È vero, la via verso la giustizia sociale cioè verso una più equa distribuzione della proprietà e del reddito è ancora lunga; leggi e costumi vi potranno provvedere solo per gradi; ma intanto, ove mancano e non è ancora raggiungibile la giustizia distributiva, supplisce in qualche misura l’assistenza collettiva e privata. Ricordiamo alcune cifre, per confortarci e fare meglio. Le spese sostenute dallo Stato per la beneficenza e per l’assistenza sociale nel 1938 ascendevano a 783 milioni, hanno raggiunto nel 1948 la cifra di 85 miliardi e 205 milioni, ossia pur tenendo conto della svalutazione le erogazioni dello Stato sono più che triplicate. Gli Istituti di ricovero (orfanotrofi, alberghi popolari, ecc.) al 31 maggio 1948 erano 6.607 con circa mezzo milione di ricoverati. E badate, mentre nel periodo dal 1920 al 1943 di nuovi istituti ne erano stati fondati solo 1.459, nei soli quattro anni dal 1944 al 31 maggio 1948 se ne fondarono altri 698. I refettori erano 17.811 con 2.021.893 assistiti: quasi il 90% dei Comuni risultavano forniti di refettori popolari. Di questi 17.811, dal 1944 al 1948 ne sono stati fondati ben 7.654. Quanti altri settori della nostra comunità nazionale (scuole, istituti economici, opere pie, associazioni religiose) costituiscono degli scompartimenti vitali in cui la linfa della comunità opera come in un tessuto cellulare e il bene si fa e il progresso si ottiene per concorso di forze, per una generosità fraterna, per una fede operosa.

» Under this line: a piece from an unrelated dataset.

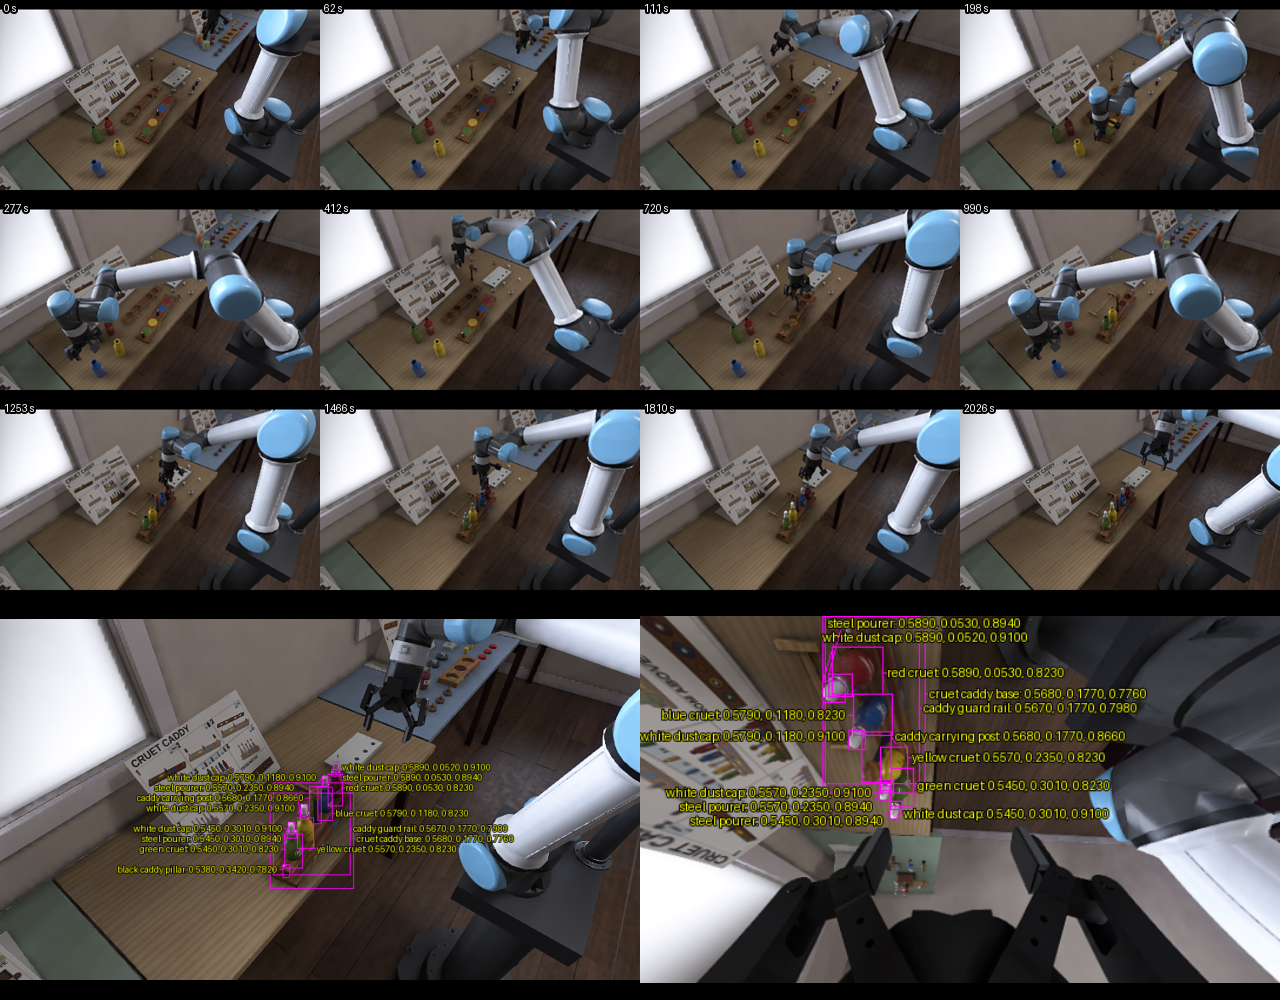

Bisogna che questo concorso non venga meno, ma si accresca. Accanto all’impulso al lavoro e alla produzione, dobbiamo promuovere la libera iniziativa del bene, che serva ad integrare l’opera dello Stato. In regime di democrazia questo impulso di solidarietà, liberamente attuata, è più che mai indispensabile per controbilanciare le tendenze centrifughe della agonistica politica. Se nel nostro paese potranno svilupparsi i tessuti essenziali del lavoro e della solidarietà nazionale, le nostre lotte politiche non incideranno troppo negativamente sul nostro destino. Nostra grande avventura sarebbe se l’Italia tutta fosse permeata da un grande sentimento di unità spirituale. Poiché questo ideale, dopo tanta irruzione di ideologie straniere si è allontanato dalle mete raggiungibili dalla nostra generazione, è assolutamente necessario che la nostra democrazia si dia almeno e imponga alcune leggi di convivenza civile.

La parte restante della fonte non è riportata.